Empress of the Byzantine Empire
- Tenure: 788–795
- Born: c. 770 Amnia, Paphlagonia (now Central Anatolia, Anatolia, Turkey)
- Died: after 823
- Spouse: Constantine VI
- Issue Detail: Euphrosyne, Byzantine Empress
- Mother: Hypatia

= Maria of Amnia =

Maria of Amnia (Greek: Μαρία, 770 – after 823) was a Byzantine empress, the first wife of Constantine VI. Through her mother Hypatia, Maria was a granddaughter of Saint Philaretos, a magnate from the Armeniakon Theme known for his charitable activities, a relation mentioned in his hagiography. Maria was born in Amnia, Paphlagonia.

==Empress==

In 788, Maria was one of thirteen candidates in the earliest recorded bride-show. The bride-show had been ordered by the Empress-regent Irene in search of a suitable bride for her son Constantine VI. Constantine was previously betrothed to Rotrude, daughter of Charlemagne and Hildegard, but Irene had called off the engagement.

Maria was chosen primarily by Irene. Constantine and Staurakios, a eunuch who served as the logothetes tou dromou, were also reportedly involved in the presentation of the candidates. However whether they influenced the choice is unstated.

The marriage took place in November, 788, and was recorded in the chronicle of Theophanes the Confessor. The marriage lasted for about six years and resulted in two daughters. Theophanes records that Constantine had turned against his first wife at some point. Theophanes attributed the deterioration of the marriage to the machinations of Irene. The lack of a male heir following six years of marriage could also be one of the reasons.

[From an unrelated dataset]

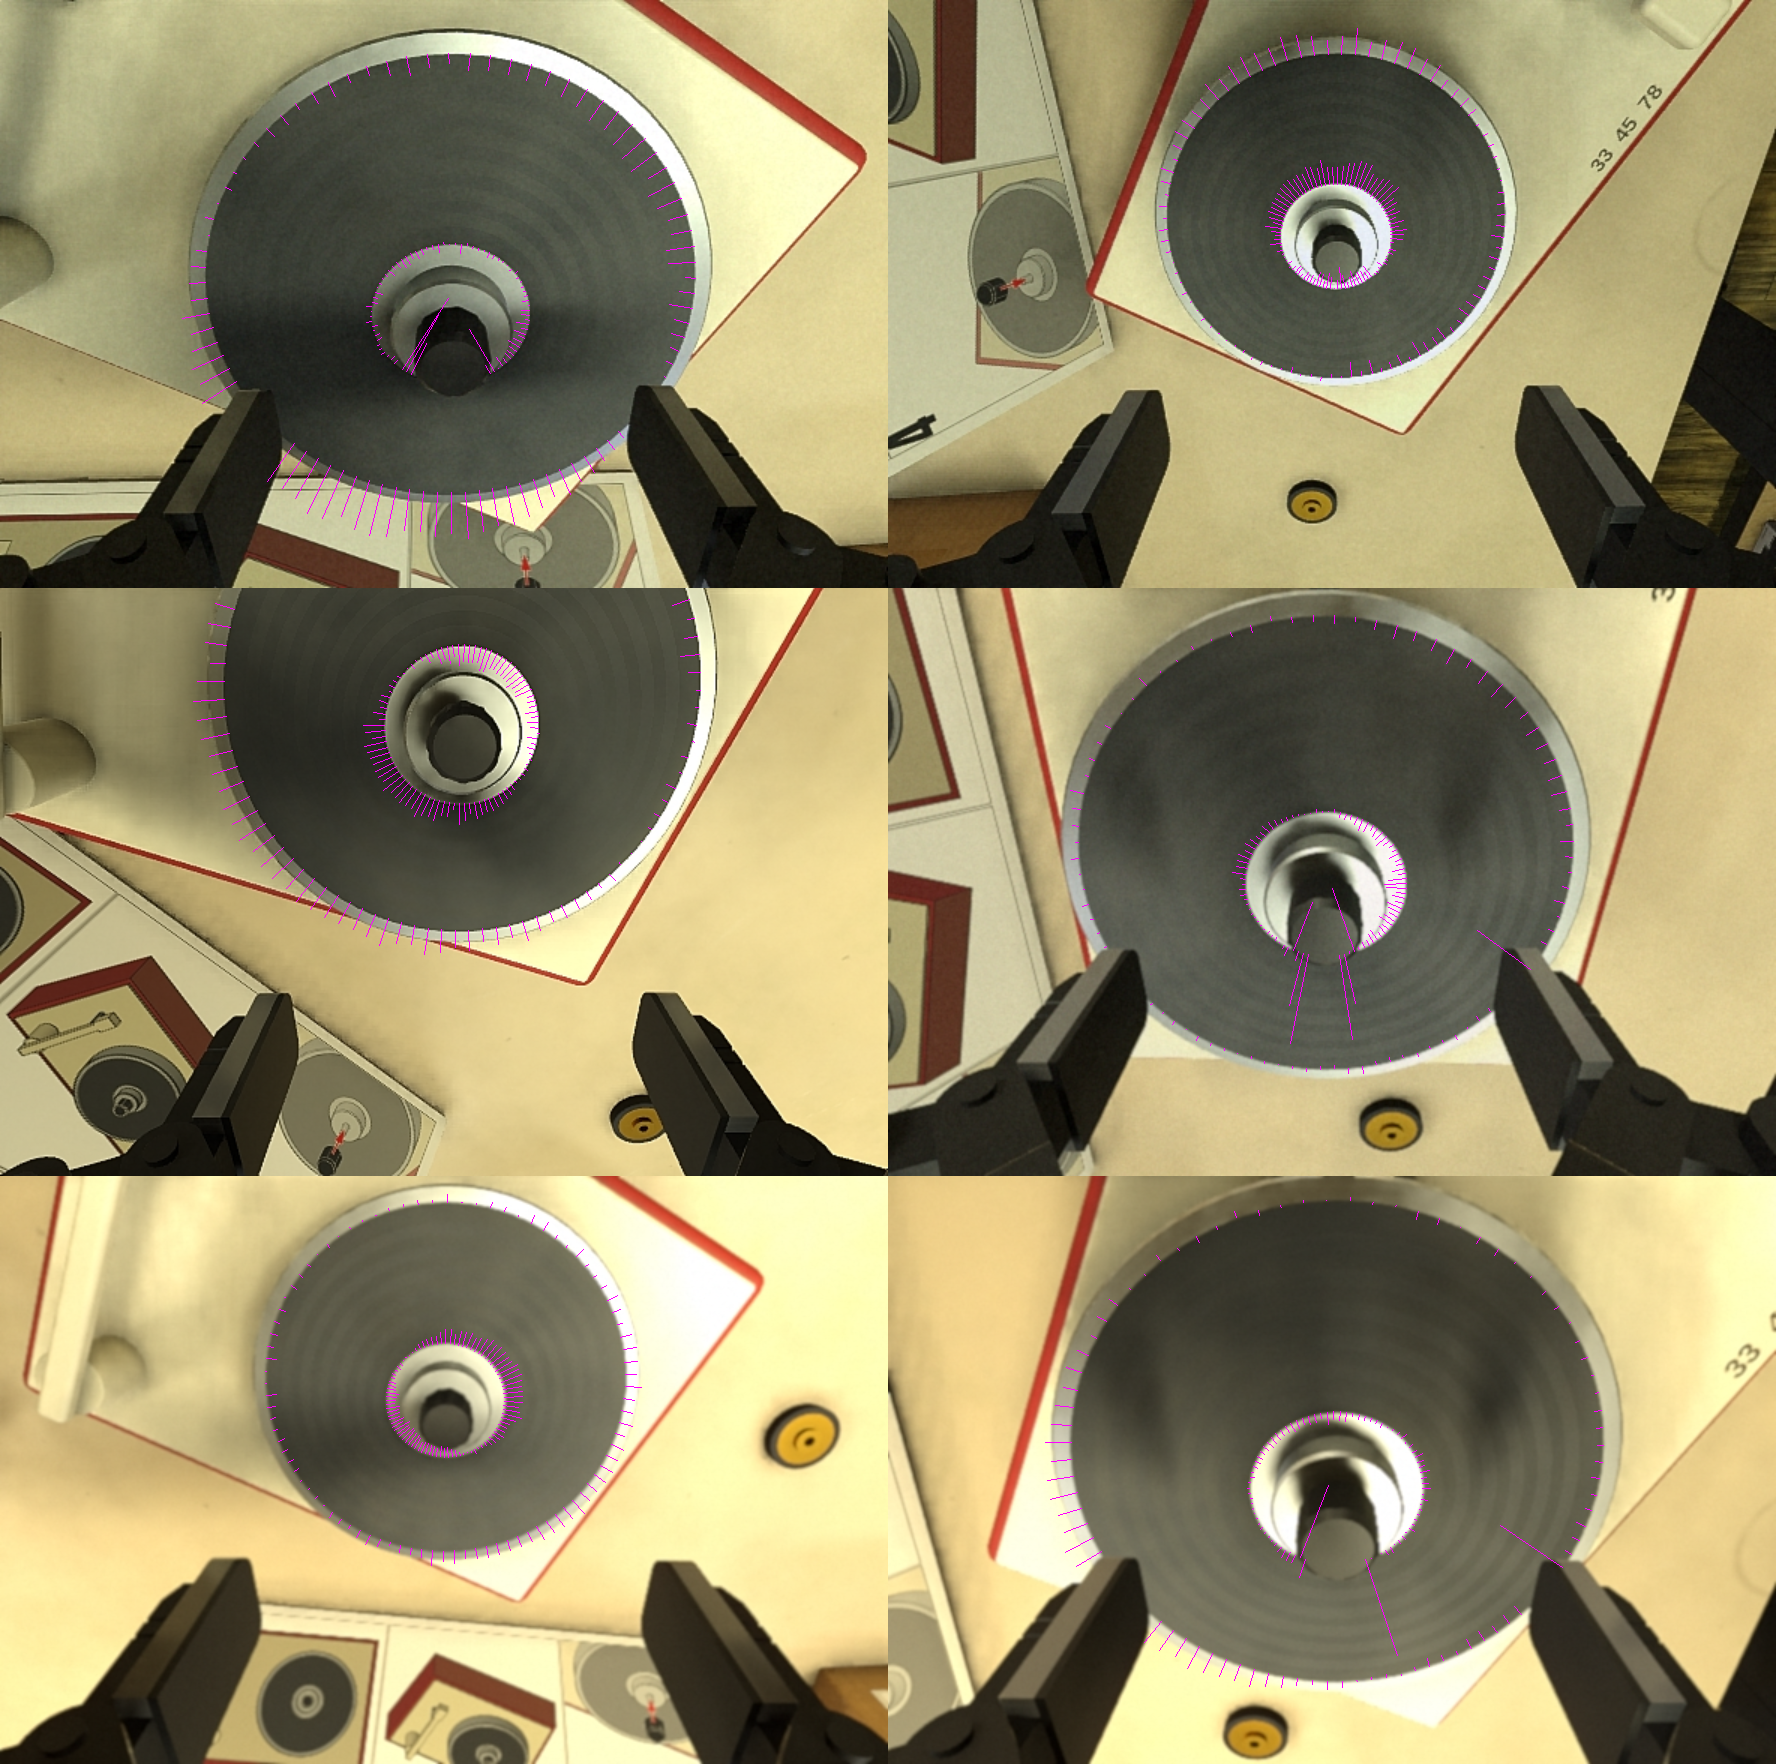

In 794, Constantine had found a mistress in the person of Theodote, a cubicularius (lady-in-waiting) of his mother. In January, 795, Constantine divorced Maria. Maria and both of their daughters were sent to a convent in the island of Prinkipo. In September, 795, Constantine and Theodote were wed.

The initial divorce had met with disapproval in circles of the Eastern Orthodox Church. The remarriage while Maria was still alive was seen as an attempt for legalization of adultery. The legality of the second marriage sparked a religious controversy, the so-called "Moechian Controversy" (from the Greek moichos, "adulterer"). However Maria is not recorded as involved with any of the conflicts of the time.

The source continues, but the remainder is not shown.